Annual assessments are due on or before January 1 of each calendar year. Annual assessments paid after January 10th but before January 31st of each calendar year shall be subject to a Twenty-Five ($25.00) dollar late payment fee in addition to the assessment. This fee will be set annually by the Board of Directors. Annual assessments not paid and received on or before January 31st of each calendar year shall be considered in default and shall be subject to any and all collection expenses including but not limited to attorney’s fees, court costs and collection expenses.
Section 9. Lien for Assessments: Remedies of the Association. All sums assessed to any Lot, Dwelling or Parcel pursuant to this Declaration, together with interest and all costs and expenses of collection, including reasonable attorney's fees whether or not suit is filed, shall be secured by a continuing lien on such Lot, Dwelling or Parcel in favor of WMOA or any other party in whose favor the lien is granted under this Declaration. WMOA or other party in whose favor the lien is granted may bring an action at law against the Owner personally obligated to pay the same, and/or foreclose the lien against the Lot, Dwelling or Parcel. No Owner may waive or otherwise escape liability for the assessments or other charges provided for herein by non-use of the Common Area, or abandonment of his Lot, Dwelling or Parcel.
Section 10. Interest on Assessments.

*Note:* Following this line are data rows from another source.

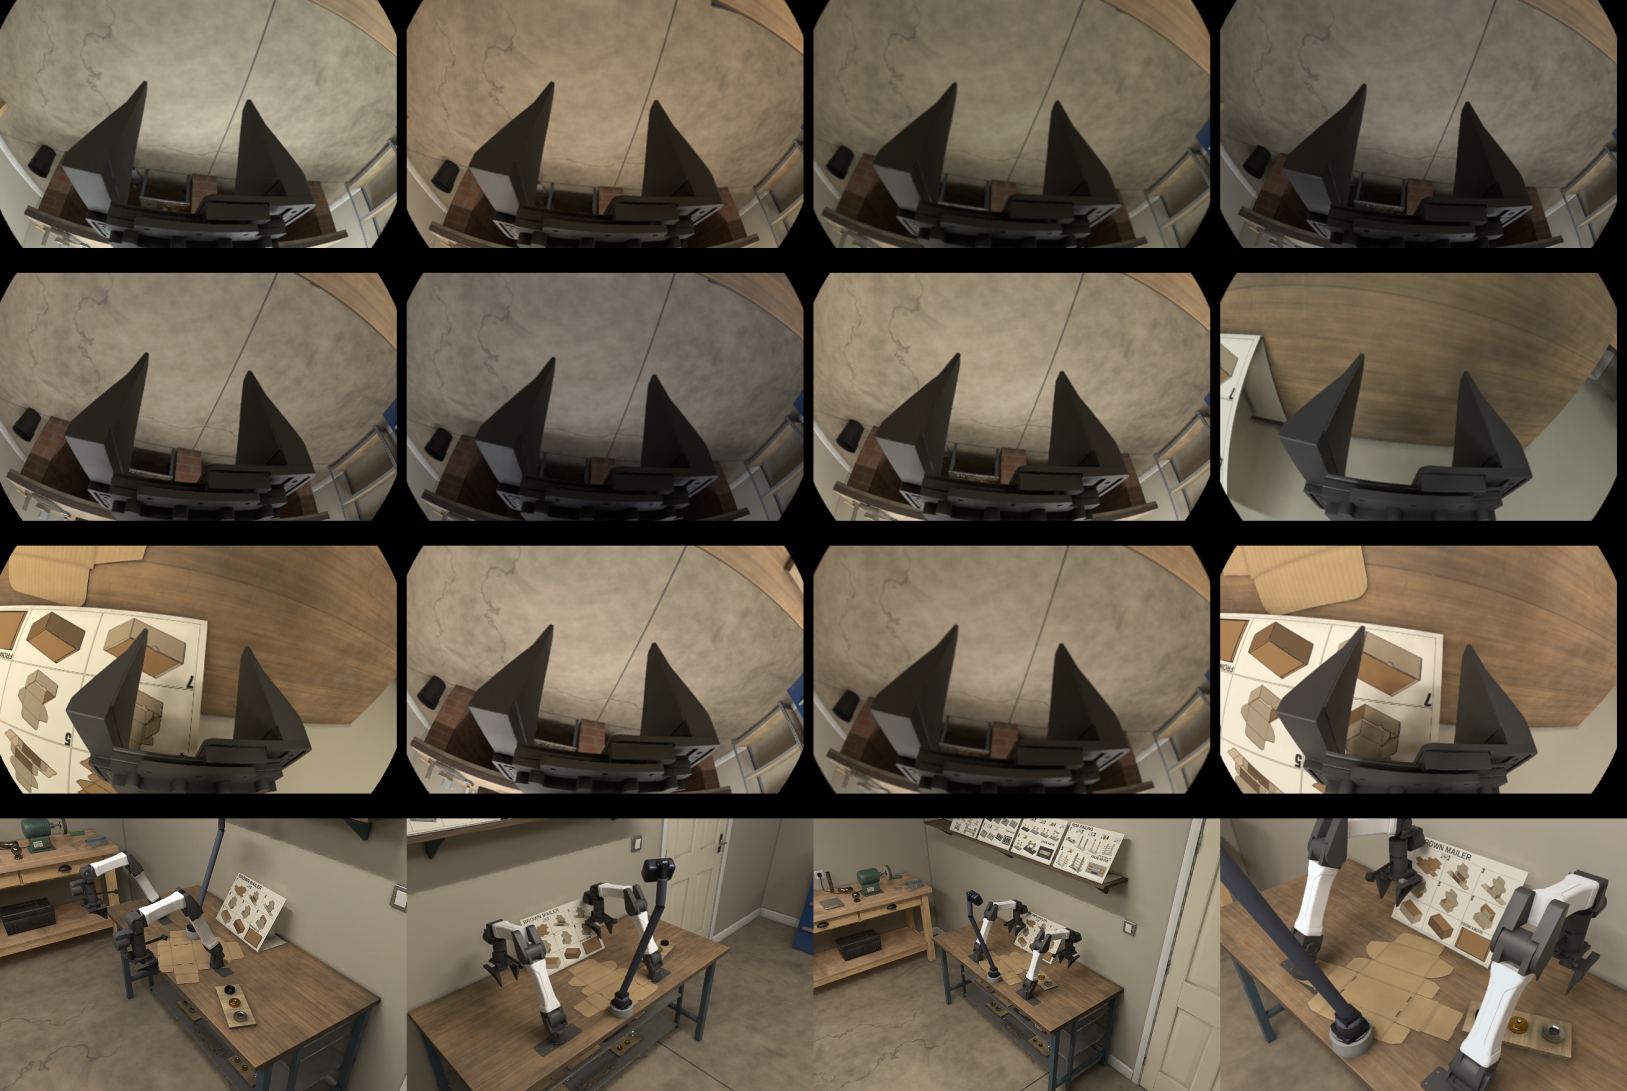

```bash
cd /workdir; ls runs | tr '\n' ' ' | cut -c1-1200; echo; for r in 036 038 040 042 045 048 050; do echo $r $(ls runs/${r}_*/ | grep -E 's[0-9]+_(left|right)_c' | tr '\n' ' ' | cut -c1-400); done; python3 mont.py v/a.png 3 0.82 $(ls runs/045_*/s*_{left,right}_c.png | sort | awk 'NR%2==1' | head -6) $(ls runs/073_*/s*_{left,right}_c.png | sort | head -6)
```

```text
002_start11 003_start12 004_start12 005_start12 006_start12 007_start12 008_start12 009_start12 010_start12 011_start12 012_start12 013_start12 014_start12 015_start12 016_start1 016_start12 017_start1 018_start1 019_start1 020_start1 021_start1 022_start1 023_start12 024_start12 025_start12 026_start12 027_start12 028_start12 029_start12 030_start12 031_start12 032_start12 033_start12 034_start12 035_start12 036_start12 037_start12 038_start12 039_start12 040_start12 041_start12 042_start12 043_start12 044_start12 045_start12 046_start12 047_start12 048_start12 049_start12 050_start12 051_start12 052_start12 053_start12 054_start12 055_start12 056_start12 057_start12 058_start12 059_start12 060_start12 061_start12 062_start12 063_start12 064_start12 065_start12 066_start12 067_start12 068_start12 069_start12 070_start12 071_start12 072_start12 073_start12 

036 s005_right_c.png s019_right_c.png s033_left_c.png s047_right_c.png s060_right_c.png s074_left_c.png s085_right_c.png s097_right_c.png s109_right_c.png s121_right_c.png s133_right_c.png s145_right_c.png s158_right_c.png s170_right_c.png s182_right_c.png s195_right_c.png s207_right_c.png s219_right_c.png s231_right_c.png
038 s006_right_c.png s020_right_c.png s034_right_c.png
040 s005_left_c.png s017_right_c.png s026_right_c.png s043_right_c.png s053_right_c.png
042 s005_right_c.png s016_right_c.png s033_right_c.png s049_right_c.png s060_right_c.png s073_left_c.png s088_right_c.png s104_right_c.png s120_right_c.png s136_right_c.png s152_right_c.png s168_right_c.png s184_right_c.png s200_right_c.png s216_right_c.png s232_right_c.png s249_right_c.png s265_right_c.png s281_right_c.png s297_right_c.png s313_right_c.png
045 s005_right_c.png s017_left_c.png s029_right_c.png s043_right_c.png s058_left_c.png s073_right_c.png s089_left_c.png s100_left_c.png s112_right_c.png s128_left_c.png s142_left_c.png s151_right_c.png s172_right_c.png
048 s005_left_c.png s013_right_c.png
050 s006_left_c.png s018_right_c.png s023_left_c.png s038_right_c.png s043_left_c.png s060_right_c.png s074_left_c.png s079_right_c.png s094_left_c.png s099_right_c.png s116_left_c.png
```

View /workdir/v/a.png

Any assessment not paid within ten (10) days after the due date shall bear interest from the due date at the maximum contract rate of interest permitted by law.
Section 11. Foreclosure. The lien for sums assessed or any sums due by Owner pursuant to this Declaration may be enforced by judicial foreclosure by WMOA or other party in whose favor the lien is granted in the same manner in which mortgages on real property may be foreclosed in Florida. In any such foreclosure, the Owner shall be required to pay all costs and expenses of collection and foreclosure, including reasonable attorney's fees whether or not suit is filed. All such costs and expenses shall be secured by the lien being foreclosed. The Owner shall also be required to pay any assessments against the Lot, Dwelling or Parcel, which shall become due during the period of foreclosure, and the same shall be secured by the lien foreclosed and accounted for as of the date the Owner's title is divested by foreclosure. WMOA or other party in whose favor the lien is granted shall have the right and power to bid at the foreclosure or other legal sale to acquire the Lot, Dwelling or Parcel foreclosed, and thereafter to hold, convey, lease, rent, encumber, use and otherwise deal with the same as the owner thereof.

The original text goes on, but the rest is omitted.